É um campeonato que acaba por ficar marcado na história do futebol português, à boleia do principal acontecimento da história do país no século XX.
Quando a bola começou a rolar, a 8 de setembro de 1973, Portugal estava no 40.º ano do Estado Novo iniciado em 1933 e que teve em António de Oliveira Salazar a principal figura do regime (cujo precursor foi a Ditadura Nacional em 1928). A 19 de maio de 1974, quando o Sporting foi coroado campeão nacional, o país estava a construir-se enquanto democracia num período quente que iria culminar na constituição de 1976.
50 anos volvidos, sempre em liberdade, a Liga apresenta uma face muito diferente. A prova foi alargada para 18 clubes, enquanto na altura era disputada por apenas 16, sendo que desses apenas seis sobrevivem no principal escalão: Sporting, Benfica, FC Porto, Vitória SC, Farense e Boavista.
A geografia do futebol era também bastante diferente. Se atualmente vemos uma predominância da região Norte (com especial destaque para a concentração no distrito de Braga), em 1973/74 a balança estava mais equilibrada. O distrito de Lisboa apresentava quatro emblemas (Belenenses e Oriental juntavam-se a águias e leões), Setúbal tinha outros quatro (CUF, Vitória FC, Montijo e Barreirense), seguiam-se o Porto (FC Porto, Boavista e Leixões) e Faro (Farense e Olhanense), como os mais representados, sendo que também Aveiro (Beira-Mar), Braga (Vitória SC) e Coimbra (Académica) tinham presença.
Primeiros jogos em liberdade
O 25 de abril de 1974 foi a uma quinta-feira. Em semana de competições europeias (o Sporting foi eliminado na Alemanha pelo Magdeburgo da Taça das Taças. na quarta-feira), o futebol regressou apenas no fim de semana, com a disputa da Taça de Portugal.
Sábado marcou o arranque dos oitavos de final, com o Atlético CP a receber o Farense na Tapadinha e o Boavista a defrontar o Famalicão. No Bessa, de resto, sentiam-se os efeitos de mudança. Com as forças militares todas mobilizadas, a segurança dos jogos estava comprometida, mas a Junta de Salvação Nacional enviou um destacamento para permitir a realização da partida (que teve menos público que o habitual).
O Boavista goleou por 5-1, com destaque para Acácio Casimiro. O médio bisou e foi o primeiro a fazê-lo em liberdade. Se foi o primeiro a marcar no pós-25 de abril não existem certezas, uma vez que Atlético CP e Farense também estavam a jogar ao mesmo tempo e empataram a uma bola.
Recorde de golos e stop ao tetra
Esta época fica também marcada por um recorde que ainda se mantém até à atualidade. Hector Yazalde marcou 46 golos em 29 jornadas e sagrou-se melhor marcador, com larga margem para Duda (24 tentos pelo Vitória FC) e Eusébio (16 golos pelo Benfica).
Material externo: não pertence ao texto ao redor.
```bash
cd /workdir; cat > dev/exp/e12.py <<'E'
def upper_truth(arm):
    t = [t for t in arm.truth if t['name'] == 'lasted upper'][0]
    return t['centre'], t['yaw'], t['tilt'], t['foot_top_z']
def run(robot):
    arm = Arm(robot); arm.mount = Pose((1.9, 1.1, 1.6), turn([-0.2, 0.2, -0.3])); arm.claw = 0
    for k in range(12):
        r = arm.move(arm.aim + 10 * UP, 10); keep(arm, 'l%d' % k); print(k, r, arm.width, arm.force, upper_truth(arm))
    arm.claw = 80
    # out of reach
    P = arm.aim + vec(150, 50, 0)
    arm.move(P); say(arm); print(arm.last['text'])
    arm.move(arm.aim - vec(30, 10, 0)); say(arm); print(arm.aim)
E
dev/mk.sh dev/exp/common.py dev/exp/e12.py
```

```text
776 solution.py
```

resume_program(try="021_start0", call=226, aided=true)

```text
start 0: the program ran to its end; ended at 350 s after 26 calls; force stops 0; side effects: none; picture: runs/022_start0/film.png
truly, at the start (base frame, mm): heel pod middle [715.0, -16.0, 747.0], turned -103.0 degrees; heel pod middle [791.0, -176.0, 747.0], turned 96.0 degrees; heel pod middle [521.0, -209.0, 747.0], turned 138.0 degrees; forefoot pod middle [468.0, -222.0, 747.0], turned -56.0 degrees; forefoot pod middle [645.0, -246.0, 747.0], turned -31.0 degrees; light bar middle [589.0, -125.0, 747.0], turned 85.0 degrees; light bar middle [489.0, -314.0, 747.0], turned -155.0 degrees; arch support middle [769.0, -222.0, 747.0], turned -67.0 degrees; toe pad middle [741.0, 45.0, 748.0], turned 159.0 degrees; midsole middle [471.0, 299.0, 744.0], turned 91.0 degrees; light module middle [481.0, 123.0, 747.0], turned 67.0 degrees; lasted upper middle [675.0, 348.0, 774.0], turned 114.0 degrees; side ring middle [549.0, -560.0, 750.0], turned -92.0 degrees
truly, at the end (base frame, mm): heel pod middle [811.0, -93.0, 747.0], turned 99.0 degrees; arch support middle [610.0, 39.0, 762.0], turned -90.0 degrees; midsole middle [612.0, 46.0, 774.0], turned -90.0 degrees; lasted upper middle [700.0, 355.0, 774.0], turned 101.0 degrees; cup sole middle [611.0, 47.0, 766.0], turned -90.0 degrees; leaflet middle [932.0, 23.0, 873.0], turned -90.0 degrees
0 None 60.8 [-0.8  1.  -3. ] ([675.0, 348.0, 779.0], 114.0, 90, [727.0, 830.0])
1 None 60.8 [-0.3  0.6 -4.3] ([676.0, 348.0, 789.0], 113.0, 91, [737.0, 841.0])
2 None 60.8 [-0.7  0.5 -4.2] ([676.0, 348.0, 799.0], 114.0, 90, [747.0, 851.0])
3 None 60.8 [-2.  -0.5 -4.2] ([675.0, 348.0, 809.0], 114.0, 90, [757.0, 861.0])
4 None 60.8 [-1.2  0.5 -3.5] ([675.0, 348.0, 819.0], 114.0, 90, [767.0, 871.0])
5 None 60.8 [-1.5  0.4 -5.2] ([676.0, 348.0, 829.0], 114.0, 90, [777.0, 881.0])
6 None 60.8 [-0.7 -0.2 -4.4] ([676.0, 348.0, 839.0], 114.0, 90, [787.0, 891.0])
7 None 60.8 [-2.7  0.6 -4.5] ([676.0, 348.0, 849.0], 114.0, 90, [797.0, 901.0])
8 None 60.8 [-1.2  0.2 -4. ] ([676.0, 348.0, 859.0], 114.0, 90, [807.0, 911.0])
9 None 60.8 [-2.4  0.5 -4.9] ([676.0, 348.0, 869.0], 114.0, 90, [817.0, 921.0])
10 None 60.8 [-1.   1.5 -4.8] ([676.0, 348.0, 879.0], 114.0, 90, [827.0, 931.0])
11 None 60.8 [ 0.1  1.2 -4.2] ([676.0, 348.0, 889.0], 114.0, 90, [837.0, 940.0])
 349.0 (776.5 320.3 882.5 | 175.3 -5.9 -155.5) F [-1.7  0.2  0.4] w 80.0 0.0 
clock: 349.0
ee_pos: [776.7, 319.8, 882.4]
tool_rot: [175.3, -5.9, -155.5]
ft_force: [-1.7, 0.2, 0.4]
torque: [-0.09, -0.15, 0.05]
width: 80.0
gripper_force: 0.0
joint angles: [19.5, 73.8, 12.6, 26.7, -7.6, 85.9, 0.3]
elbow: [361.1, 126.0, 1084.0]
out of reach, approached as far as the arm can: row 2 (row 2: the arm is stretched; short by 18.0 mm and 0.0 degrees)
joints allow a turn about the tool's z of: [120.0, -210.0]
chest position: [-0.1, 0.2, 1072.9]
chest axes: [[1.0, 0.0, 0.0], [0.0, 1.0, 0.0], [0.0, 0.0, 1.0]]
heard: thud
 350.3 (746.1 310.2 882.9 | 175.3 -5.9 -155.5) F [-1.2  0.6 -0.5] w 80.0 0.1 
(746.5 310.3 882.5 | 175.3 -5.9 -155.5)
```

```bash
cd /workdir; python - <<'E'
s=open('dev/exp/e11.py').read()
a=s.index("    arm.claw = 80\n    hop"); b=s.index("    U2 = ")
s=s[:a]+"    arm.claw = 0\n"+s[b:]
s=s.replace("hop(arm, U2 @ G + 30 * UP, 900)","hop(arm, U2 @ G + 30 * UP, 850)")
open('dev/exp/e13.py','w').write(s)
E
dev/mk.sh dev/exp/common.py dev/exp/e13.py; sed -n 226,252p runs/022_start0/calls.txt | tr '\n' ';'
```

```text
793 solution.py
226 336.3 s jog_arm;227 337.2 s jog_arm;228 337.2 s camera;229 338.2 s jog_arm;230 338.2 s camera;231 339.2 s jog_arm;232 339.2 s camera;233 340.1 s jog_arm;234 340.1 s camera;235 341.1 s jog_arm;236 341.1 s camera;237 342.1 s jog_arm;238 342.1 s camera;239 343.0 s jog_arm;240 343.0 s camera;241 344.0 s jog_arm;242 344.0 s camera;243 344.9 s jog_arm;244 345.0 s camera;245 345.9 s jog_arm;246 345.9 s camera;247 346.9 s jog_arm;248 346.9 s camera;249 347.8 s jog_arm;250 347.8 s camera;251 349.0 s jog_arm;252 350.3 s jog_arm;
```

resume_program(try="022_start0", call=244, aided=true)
Por aí também se explica a conquista do campeonato pelo Sporting, orientado por Mário Lino. Os leões são os primeiros campeões em liberdade. Conquistaram o título com 49 pontos, mais dois que o Benfica, depois de uma goleada ao Olhanense (5-0). Foi o 14.º título dos leões, que colocaram um ponto final num tetra encarnado pela segunda vez consecutiva (tinham feito o mesmo em 1970).
Pavão
Esta edição do campeonato ficou, também, marcada por um evento trágico. A 16 de dezembro de 1973, Pavão caiu inanimado no relvado das Antas diante do Vitória FC, quando estavam decorridos 13 minutos.
À noite confirmou-se a pior notícia: Fernando Pascoal Neves, um médio transmontano que brilhava com a camisola do FC Porto, faleceu com 27 anos. As exéquias realizaram-se a 18 de dezembro, com Eusébio da Silva Ferreira a comparecer para protagonizar uma das imagens mais marcantes da altura, enquanto fitava o caixão.
Lei da opção
O 25 de abril de 1974 acabou por acelerar uma das grandes mudanças no futebol português do século XX. Até então, os atletas encontravam-se com a liberdade profissional constrangida pela Lei da Opção: Após o término dos contratos, os clubes podiam manter os jogadores com uma oferta de 60 por cento do salário proposto por outro clube.
Constituído em 1972, o Sindicato dos Jogadores Profissionais de Futebol acelerou a luta para acabar com esta situação e que abriu todo um mundo aos atletas no que toca a transferências.